Publicado em 14/07/2017 18h55

BR-163 é liberada, mas movimento alerta que poderá retomar protestos

Grupos protestavam contra medidas que alteram os limites da Floresta Nacional do Jamanxim

Os bloqueios na BR-163 no sudoeste do Pará foram suspensos nesta sexta-feira após o envio, pelo presidente Michel Temer, de projeto de lei (PL) alterando os limites da Floresta Nacional do Jamanxim, mas o movimento responsável pelos atos alerta que pode retomar os protestos caso esse texto não seja alterado.

Em nota enviada à Reuters, a autodenominada Sociedade Civil Organizada informa que "serão suspensos provisoriamente os manifestos". A interrupção valerá pelo menos até agosto, quando termina o recesso parlamantar, permitindo ao Congresso Nacional analisar o texto.

O movimento pondera, no entanto, que "em virtude de o texto do referido PL não contemplar ou corresponder ao que fora prometido", poderão ser realizadas novas manifestações, "para se exigir o cumprimento efetivo de medidas e atos necessários à garantia dos direitos fundamentais e constitucionais já consolidados dos brasileiros desta região".

Sob condição de anonimato, um dos integrante do movimento comentou que o PL não trata da exploração da Área de Proteção Ambiental (APA) nem da concessão de uso da terra para quem exerce atividades na Floresta Nacional do Jamanxim.

"Isso pode gerar restrições lá na frente", salientou ele.

A Floresta Nacional do Jamanxim está no cerne dos protestos na BR-163, iniciados em 3 de julho. Agricultores, pecuaristas, madeireiros e outros segmentos da região de Novo Progresso, no sudoeste do Pará, favoráveis à exploração comercial de parte da reserva e contrários aos vetos de Temer às medidas provisórias 756 e 758, passaram a bloquear a via.
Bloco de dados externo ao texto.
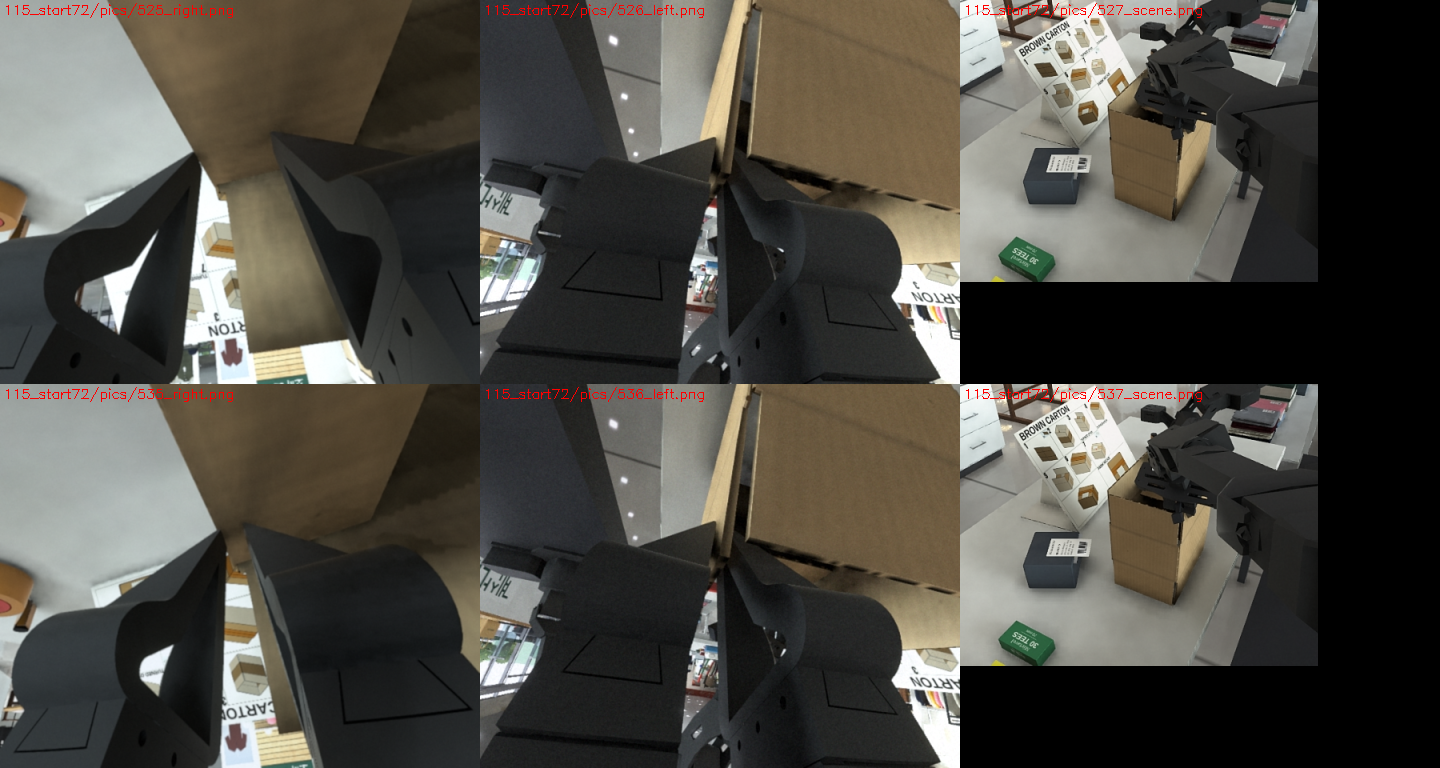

A manifestação impôs prejuízos milionários para as empresas que operam no porto fluvial de Miritituba, segundo associações. O terminal é o destino final da maior parte dos caminhões vindos de Mato Grosso carregados com grãos.

A partir dali, a carga é despejada em barcaças e enviada para portos do chamado Arco Norte, de onde é exportada.

A Associação de Terminais Portuários Privados (ATP) calculou em 150 milhões de reais as perdas decorrentes dos bloqueios na BR-163, enquanto a Associação Brasileira das Indústrias de Óleos Vegetais (Abiove) destacou que o cancelamento de exportação é "inevitável".

Nesta sexta-feira, o Centro de Informações Operacionais da Polícia Rodoviária Federal (PRF) no Pará confirmou que a BR-163 não registrava bloqueios.

Quatro dias

As operações com grãos no terminal fluvial de Miritituba, no Pará, deverão ser normalizadas em até quatro dias, agora que foram suspensos bloqueios na BR-163, que liga o porto às áreas produtoras de Mato Grosso, disse à Reuters o gerente de Economia da Associação Brasileira das Indústrias de Óleos Vegetais (Abiove), Daniel Amaral Furlan.

"Algumas empresas chegaram a parar, outras estavam na iminência disso. Não há um número preciso sobre o impacto, mas é possível dizer que parte significativa da operação ficou comprometida", afirmou ele à Reuters, sem citar números.

Amaral acrescentou que foram, "realmente", registrados cancelamentos ou remanejamento de embarques de grãos pelo porto de Barcarena, também no Pará. "Isso ocorreu com mais de uma empresa", disse, sem dar mais detalhes.

A BR-163 foi liberada nesta sexta-feira após o presidente Michel Temer enviar ao Congresso Nacional um projeto de lei que altera os limites da Floresta Nacional do Jamanxim.